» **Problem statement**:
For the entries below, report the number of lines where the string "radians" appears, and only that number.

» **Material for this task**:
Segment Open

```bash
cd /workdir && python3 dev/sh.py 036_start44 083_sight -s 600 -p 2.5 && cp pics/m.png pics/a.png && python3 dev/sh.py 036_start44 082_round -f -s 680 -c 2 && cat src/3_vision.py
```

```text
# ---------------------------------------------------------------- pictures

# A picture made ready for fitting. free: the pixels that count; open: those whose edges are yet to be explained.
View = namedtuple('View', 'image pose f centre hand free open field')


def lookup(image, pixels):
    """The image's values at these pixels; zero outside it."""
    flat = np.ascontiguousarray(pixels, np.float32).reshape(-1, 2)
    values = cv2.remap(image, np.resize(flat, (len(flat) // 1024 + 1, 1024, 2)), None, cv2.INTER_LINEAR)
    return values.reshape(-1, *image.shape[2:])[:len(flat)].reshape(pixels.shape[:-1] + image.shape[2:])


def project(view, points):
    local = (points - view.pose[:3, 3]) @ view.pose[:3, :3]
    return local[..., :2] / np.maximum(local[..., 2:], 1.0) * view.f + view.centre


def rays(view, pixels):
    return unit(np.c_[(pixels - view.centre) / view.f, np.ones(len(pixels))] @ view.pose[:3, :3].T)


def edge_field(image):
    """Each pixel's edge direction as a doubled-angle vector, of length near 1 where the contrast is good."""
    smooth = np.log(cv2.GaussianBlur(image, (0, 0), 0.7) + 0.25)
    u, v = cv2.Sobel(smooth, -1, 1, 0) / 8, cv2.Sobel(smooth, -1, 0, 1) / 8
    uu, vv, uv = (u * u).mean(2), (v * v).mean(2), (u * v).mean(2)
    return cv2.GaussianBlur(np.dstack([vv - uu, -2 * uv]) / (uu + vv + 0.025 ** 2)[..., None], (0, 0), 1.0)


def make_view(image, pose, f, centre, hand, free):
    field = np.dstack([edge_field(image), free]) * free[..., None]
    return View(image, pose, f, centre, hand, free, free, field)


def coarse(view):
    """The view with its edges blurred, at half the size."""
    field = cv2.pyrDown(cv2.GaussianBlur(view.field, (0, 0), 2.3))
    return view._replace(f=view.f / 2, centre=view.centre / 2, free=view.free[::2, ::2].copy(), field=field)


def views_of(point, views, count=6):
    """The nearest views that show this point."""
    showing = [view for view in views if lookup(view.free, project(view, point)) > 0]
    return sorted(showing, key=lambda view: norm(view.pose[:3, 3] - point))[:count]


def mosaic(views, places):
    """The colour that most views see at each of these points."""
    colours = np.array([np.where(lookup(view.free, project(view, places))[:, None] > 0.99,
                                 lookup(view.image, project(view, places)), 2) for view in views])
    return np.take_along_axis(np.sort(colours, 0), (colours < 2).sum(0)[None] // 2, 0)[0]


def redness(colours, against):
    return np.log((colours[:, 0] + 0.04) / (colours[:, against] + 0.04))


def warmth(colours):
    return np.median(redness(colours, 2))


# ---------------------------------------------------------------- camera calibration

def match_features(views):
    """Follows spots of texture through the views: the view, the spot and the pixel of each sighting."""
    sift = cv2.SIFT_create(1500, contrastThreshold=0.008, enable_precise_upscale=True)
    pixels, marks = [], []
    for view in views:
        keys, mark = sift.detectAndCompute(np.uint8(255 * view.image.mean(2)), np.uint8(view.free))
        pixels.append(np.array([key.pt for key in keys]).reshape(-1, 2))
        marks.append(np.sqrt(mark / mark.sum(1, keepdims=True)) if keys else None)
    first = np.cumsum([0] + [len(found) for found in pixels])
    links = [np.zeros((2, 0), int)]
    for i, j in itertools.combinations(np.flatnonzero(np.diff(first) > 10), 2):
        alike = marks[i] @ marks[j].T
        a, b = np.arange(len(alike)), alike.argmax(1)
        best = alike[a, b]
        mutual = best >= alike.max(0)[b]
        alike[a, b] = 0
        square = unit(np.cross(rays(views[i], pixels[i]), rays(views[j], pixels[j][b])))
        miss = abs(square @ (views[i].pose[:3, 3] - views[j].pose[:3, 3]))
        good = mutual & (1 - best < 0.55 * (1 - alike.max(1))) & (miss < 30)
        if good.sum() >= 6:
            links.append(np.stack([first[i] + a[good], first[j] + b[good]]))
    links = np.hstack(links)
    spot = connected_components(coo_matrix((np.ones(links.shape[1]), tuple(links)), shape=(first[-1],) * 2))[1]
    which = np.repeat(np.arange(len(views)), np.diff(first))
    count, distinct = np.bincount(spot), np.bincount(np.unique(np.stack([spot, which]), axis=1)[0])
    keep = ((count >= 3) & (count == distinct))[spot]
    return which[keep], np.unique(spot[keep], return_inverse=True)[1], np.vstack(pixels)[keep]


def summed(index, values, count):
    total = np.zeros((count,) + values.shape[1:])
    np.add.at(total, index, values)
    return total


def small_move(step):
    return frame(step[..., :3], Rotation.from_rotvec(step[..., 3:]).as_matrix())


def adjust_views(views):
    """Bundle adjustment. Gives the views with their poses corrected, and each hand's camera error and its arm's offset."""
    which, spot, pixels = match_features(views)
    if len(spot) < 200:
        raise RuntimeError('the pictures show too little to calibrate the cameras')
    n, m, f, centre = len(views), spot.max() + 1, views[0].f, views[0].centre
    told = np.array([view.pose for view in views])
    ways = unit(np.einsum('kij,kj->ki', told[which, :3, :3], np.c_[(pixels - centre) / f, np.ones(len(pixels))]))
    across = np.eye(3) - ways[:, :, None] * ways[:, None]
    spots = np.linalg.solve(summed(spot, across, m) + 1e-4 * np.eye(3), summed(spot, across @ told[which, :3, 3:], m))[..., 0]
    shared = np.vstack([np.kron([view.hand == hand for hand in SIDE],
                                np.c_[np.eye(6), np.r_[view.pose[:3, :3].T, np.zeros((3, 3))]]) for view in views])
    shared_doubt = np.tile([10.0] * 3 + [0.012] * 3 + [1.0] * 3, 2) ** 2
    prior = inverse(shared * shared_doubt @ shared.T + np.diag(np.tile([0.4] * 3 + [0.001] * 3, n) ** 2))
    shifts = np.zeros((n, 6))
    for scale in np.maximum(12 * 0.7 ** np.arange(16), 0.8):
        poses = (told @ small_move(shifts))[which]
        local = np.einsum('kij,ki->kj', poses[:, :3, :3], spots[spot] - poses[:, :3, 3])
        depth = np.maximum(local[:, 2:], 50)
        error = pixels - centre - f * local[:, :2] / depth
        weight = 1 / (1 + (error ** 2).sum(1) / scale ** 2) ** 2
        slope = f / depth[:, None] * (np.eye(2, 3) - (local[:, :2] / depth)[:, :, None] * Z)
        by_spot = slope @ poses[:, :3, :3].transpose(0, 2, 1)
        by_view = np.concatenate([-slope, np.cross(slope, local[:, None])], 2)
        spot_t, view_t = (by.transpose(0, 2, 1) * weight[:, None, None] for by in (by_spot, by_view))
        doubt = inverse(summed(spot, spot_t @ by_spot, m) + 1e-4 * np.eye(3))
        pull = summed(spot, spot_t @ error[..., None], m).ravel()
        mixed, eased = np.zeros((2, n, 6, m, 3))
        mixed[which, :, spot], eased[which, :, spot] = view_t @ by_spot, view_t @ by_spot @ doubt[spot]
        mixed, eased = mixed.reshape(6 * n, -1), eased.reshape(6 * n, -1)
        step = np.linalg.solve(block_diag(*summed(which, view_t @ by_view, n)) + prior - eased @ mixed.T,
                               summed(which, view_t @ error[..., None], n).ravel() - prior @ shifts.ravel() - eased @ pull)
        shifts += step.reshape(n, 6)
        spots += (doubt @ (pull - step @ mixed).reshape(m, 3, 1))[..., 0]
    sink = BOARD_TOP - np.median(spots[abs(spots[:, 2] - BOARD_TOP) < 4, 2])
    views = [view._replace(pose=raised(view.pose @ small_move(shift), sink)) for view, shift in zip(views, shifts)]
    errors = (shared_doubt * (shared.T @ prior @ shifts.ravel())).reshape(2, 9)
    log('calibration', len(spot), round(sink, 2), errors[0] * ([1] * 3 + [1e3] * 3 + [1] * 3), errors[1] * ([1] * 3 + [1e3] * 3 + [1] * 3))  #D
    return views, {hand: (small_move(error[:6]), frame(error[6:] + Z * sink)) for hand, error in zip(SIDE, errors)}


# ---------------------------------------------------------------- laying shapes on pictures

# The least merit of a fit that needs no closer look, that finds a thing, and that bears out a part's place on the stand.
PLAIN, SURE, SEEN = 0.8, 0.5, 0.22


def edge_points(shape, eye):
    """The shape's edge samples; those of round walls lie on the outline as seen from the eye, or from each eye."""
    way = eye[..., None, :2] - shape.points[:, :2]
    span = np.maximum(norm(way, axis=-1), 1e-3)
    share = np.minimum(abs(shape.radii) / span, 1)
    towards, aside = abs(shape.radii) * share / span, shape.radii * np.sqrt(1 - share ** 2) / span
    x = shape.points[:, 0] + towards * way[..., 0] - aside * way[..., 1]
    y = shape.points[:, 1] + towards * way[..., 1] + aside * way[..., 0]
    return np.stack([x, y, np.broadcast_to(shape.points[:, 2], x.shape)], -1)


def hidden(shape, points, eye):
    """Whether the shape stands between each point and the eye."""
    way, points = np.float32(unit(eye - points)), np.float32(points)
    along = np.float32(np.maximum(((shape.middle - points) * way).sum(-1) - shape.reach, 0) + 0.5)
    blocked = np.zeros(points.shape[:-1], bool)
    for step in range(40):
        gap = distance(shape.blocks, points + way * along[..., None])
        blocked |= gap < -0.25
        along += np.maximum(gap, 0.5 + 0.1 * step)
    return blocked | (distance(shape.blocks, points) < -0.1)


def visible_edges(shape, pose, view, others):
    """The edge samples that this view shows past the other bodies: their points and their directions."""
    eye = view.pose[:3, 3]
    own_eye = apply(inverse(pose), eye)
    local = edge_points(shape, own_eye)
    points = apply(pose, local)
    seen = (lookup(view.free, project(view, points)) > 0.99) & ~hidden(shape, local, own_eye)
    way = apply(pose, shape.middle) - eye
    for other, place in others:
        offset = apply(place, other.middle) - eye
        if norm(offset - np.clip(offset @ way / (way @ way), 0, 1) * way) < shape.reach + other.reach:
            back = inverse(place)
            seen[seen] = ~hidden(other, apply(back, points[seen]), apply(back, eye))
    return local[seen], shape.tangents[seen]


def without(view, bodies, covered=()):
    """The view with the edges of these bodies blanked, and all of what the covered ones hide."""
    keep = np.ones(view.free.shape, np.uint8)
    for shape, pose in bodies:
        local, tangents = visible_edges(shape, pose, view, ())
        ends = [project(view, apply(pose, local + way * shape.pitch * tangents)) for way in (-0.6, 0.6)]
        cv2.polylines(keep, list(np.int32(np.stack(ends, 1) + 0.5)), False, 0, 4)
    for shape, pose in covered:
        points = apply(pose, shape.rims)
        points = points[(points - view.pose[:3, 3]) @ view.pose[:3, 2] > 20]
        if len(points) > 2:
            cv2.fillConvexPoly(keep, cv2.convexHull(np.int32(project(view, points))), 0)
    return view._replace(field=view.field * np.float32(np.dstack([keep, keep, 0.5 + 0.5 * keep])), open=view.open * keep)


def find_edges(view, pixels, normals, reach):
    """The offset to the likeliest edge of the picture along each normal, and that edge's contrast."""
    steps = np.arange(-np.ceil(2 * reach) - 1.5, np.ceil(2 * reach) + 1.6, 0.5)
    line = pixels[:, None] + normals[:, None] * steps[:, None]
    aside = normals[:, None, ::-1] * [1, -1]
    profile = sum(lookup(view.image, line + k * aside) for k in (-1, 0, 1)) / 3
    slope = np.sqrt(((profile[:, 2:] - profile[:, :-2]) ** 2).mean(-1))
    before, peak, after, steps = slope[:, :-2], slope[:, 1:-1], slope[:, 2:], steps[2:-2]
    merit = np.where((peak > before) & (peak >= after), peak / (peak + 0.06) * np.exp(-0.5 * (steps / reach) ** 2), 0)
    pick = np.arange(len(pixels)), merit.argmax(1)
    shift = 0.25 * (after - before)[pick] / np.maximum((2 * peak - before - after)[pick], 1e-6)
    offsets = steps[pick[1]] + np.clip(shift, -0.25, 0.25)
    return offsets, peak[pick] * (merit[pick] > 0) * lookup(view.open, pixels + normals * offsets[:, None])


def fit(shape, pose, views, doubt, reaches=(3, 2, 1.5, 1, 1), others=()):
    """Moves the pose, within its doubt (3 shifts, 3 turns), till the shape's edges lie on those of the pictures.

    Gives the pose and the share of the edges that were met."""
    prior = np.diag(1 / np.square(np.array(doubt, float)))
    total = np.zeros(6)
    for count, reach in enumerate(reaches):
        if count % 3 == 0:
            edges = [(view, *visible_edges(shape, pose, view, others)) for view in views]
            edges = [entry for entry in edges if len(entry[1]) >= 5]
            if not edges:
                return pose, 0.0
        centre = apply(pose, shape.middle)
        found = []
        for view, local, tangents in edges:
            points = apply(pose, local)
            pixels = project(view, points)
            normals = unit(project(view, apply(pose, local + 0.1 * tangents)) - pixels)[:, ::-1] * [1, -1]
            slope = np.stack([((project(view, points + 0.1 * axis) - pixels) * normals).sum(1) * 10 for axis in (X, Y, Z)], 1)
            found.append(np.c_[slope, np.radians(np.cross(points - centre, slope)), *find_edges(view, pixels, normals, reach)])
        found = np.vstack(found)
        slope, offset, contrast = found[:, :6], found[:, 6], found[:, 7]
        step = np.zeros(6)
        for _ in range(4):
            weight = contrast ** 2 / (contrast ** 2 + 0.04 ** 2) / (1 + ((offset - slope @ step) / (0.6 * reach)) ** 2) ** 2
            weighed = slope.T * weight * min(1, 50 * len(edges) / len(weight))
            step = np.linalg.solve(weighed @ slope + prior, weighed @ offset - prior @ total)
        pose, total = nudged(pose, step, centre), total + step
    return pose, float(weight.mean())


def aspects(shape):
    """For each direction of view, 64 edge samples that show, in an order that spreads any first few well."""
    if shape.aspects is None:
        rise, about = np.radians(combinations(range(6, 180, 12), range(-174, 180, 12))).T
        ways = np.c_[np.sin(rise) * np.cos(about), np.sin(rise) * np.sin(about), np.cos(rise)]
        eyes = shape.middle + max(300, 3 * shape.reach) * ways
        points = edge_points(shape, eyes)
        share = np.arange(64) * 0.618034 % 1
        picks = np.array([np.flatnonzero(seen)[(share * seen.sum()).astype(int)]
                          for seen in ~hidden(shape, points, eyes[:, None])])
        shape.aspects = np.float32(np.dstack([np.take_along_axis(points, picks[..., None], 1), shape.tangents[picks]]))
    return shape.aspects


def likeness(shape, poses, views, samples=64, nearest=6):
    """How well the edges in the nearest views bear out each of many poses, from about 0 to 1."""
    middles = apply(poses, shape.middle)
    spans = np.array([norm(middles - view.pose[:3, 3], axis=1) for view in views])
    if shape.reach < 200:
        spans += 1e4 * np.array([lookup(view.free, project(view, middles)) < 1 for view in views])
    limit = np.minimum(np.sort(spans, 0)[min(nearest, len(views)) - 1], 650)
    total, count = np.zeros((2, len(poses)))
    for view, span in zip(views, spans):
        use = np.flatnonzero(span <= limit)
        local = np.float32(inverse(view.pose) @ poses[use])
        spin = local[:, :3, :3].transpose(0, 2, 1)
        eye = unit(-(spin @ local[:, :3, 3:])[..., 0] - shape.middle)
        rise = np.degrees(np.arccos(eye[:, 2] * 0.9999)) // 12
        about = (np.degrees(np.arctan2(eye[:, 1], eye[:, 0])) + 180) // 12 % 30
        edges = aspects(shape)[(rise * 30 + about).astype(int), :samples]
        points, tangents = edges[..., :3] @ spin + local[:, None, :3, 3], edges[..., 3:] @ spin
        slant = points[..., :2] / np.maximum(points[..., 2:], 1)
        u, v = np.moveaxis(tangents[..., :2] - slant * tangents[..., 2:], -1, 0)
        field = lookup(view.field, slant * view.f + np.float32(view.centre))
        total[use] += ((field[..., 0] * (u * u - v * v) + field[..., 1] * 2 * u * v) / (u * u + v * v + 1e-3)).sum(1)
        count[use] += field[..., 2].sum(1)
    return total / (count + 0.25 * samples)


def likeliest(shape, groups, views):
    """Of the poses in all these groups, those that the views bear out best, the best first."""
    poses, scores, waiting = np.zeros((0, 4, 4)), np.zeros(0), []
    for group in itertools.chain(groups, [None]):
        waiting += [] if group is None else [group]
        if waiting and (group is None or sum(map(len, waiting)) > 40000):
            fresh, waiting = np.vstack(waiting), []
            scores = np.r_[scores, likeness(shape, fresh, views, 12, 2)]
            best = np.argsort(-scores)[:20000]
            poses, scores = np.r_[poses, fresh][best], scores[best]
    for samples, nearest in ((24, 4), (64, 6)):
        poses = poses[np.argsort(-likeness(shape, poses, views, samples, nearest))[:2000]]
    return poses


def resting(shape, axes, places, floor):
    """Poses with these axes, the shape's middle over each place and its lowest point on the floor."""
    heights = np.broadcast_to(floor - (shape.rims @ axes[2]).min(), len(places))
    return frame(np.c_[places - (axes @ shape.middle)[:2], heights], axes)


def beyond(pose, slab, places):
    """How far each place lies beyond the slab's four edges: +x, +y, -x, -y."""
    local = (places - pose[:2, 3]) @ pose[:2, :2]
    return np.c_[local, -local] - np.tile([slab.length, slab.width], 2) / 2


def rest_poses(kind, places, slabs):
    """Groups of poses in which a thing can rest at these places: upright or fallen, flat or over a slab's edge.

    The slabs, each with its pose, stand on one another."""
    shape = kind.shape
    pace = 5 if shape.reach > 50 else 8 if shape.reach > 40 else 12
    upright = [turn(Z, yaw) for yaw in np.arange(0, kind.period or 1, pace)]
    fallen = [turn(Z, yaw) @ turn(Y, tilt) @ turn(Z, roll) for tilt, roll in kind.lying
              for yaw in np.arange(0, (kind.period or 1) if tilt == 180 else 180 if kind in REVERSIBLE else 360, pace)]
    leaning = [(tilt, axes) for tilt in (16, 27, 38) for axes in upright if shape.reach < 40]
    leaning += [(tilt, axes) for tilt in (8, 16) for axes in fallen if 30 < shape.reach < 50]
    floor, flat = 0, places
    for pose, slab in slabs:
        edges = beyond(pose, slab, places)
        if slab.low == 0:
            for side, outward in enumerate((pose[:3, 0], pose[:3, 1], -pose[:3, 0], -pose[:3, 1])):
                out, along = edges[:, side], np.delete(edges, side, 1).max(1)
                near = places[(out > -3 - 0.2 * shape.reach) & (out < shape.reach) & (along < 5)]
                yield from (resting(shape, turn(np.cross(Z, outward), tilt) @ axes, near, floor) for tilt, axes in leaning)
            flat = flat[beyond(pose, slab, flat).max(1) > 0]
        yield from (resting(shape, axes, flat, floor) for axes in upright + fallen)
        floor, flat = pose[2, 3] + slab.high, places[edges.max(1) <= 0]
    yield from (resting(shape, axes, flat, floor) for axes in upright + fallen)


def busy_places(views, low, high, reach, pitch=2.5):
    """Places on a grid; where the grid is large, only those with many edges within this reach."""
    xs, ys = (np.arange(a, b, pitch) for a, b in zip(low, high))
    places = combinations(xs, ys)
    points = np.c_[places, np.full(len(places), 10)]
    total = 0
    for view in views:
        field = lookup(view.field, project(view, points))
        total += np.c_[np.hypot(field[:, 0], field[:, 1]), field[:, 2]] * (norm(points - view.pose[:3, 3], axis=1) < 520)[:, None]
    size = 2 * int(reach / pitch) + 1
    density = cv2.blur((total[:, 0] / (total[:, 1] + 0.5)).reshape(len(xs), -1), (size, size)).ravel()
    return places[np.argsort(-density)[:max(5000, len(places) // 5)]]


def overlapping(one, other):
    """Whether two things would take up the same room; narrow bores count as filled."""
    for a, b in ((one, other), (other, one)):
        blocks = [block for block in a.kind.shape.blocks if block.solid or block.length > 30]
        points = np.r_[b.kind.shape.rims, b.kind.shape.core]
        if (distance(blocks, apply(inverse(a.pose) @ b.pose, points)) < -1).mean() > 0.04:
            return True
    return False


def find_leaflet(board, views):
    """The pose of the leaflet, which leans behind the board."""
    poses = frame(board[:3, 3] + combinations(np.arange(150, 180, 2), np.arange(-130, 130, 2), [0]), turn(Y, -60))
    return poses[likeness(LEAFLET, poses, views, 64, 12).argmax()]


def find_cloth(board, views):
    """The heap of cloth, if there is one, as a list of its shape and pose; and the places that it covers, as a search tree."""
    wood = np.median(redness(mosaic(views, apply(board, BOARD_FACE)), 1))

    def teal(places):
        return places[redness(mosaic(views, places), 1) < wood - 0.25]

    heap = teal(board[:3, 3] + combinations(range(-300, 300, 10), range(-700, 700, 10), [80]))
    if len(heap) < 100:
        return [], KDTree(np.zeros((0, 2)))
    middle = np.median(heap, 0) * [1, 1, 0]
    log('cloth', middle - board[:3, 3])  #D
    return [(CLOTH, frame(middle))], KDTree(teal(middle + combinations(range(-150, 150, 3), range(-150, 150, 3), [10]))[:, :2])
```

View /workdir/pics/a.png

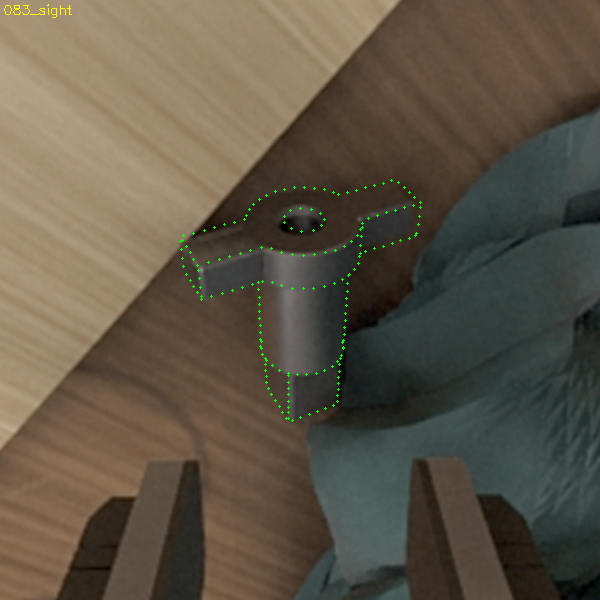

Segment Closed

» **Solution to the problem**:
2